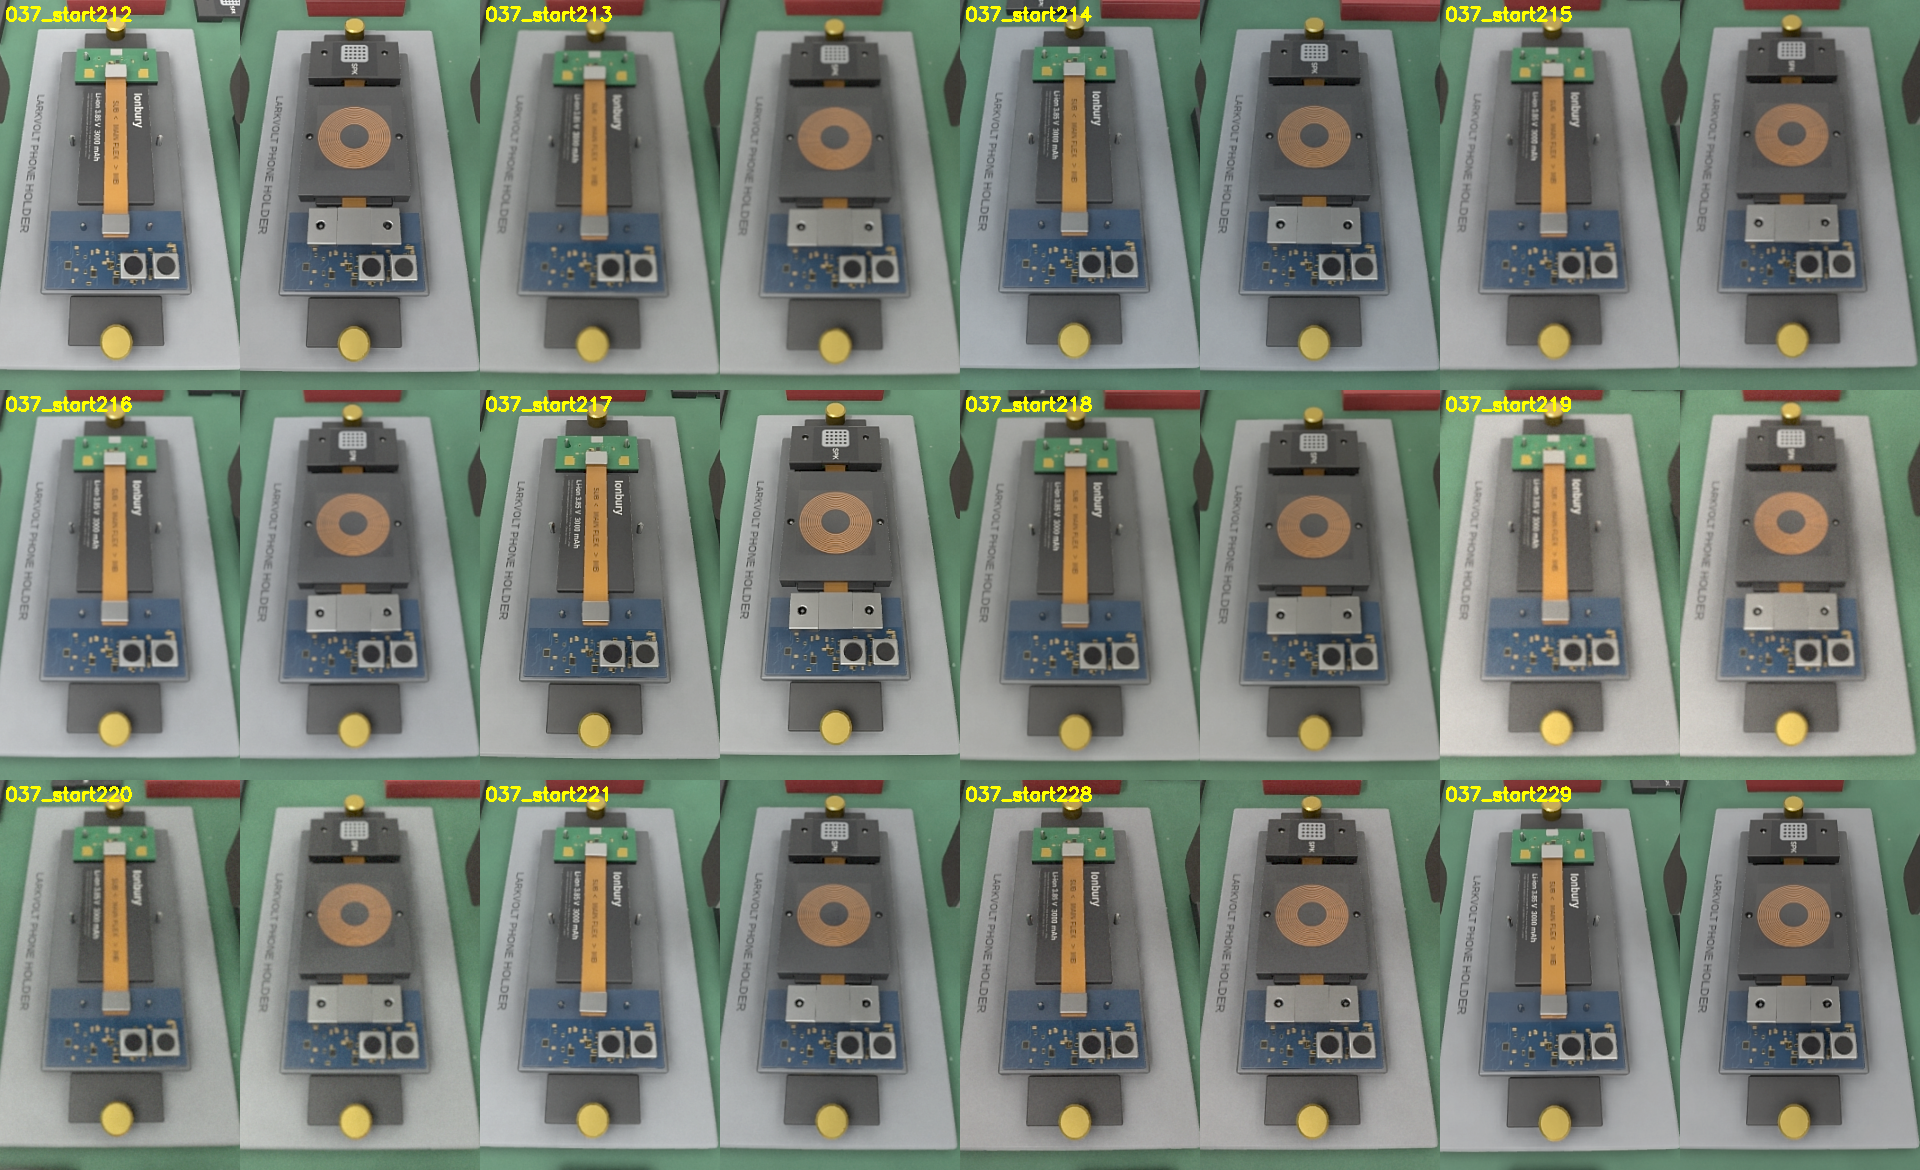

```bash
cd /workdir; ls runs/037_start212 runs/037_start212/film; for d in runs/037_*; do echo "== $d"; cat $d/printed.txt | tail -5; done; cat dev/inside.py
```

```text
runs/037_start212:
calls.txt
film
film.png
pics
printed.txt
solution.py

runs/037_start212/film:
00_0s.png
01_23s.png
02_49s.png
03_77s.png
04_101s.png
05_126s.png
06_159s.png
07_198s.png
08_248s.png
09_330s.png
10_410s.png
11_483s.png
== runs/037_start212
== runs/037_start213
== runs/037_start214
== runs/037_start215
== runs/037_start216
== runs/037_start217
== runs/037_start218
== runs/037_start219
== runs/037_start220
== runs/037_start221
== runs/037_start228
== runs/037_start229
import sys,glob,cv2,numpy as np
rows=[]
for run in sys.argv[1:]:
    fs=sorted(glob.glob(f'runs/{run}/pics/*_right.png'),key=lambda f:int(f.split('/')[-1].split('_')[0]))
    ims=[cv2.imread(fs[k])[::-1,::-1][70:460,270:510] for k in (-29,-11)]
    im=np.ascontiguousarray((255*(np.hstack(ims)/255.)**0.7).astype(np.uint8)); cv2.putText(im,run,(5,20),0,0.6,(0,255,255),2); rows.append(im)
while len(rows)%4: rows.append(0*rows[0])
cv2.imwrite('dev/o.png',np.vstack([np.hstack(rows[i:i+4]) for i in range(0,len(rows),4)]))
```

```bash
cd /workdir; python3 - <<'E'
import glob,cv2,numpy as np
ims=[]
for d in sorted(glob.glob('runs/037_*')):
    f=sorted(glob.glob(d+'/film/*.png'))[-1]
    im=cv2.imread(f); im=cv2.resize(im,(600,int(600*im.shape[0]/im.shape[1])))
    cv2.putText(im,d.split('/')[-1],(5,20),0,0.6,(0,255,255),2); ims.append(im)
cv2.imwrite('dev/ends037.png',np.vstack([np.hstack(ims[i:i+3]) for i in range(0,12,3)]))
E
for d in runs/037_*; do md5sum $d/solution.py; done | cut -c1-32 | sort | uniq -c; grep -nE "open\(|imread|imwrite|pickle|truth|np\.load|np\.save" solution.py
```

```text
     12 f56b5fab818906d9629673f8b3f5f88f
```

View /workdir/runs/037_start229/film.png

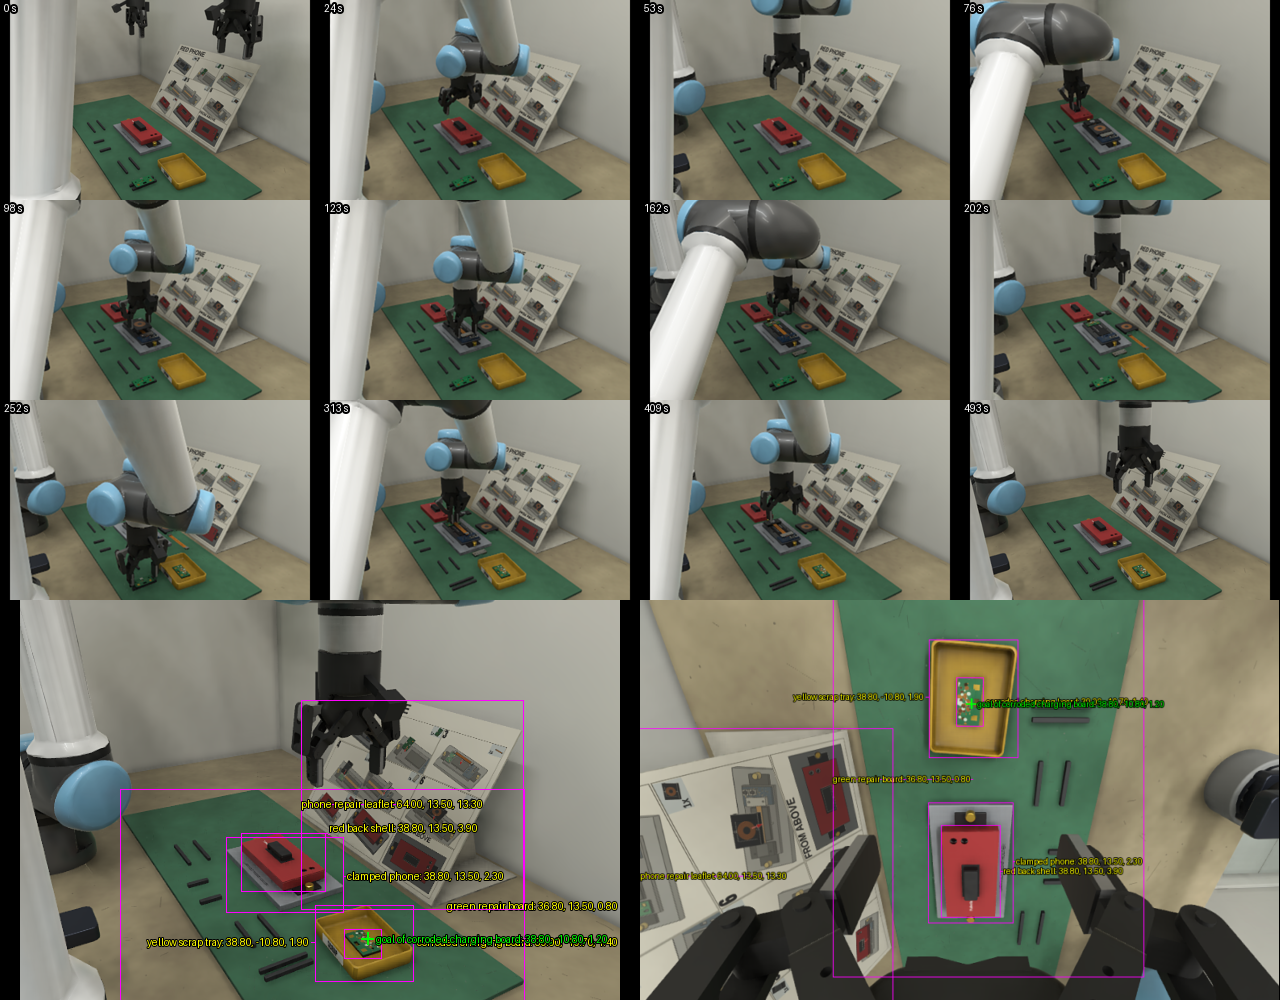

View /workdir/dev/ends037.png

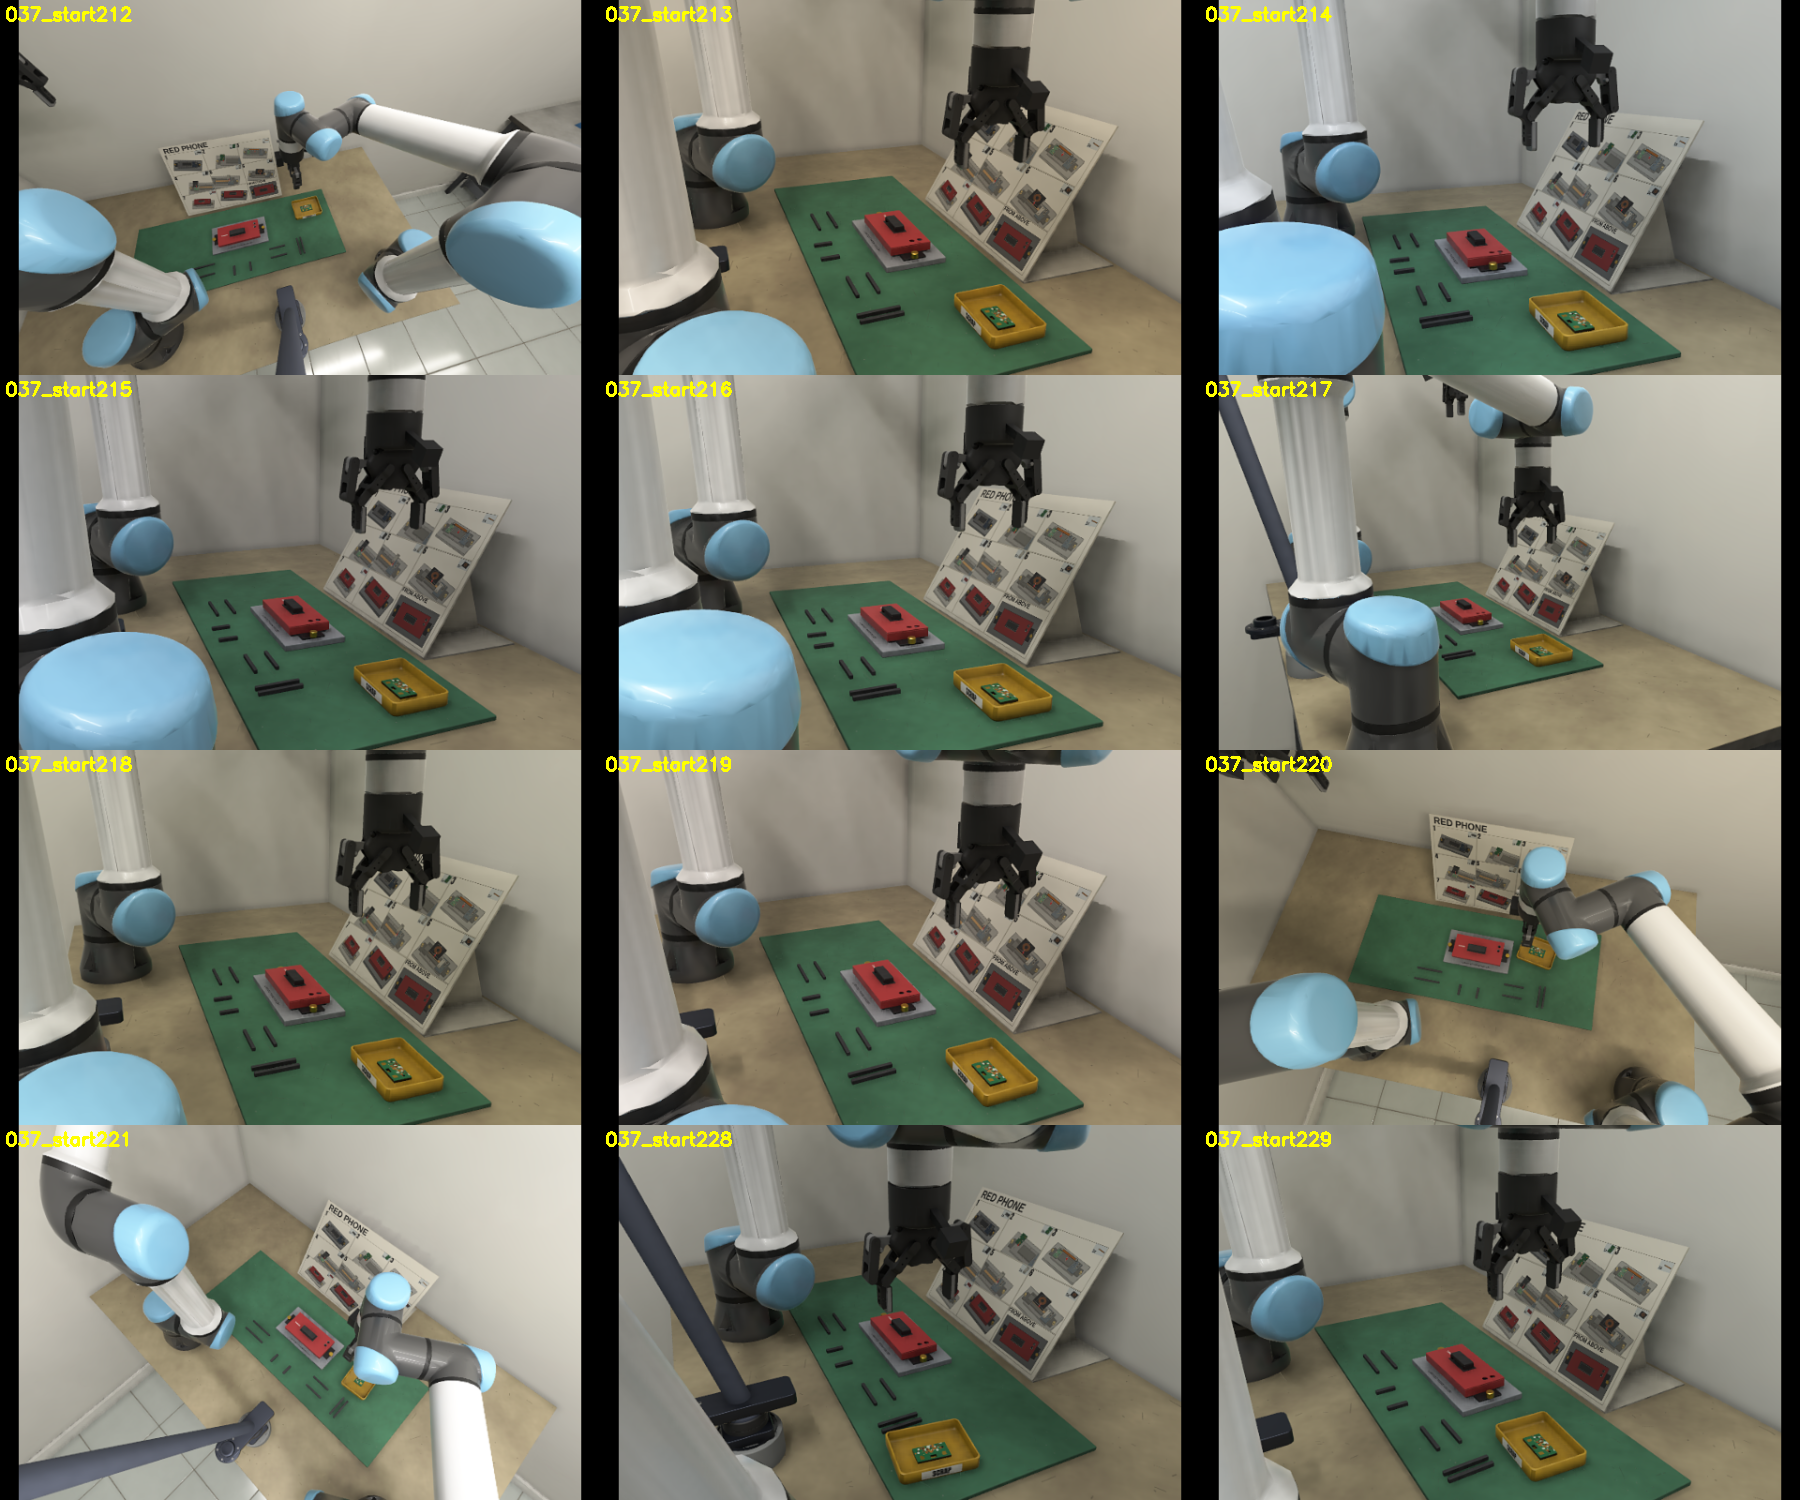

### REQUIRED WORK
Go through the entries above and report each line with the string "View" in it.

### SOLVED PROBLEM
View /workdir/runs/037_start229/film.png
View /workdir/dev/ends037.png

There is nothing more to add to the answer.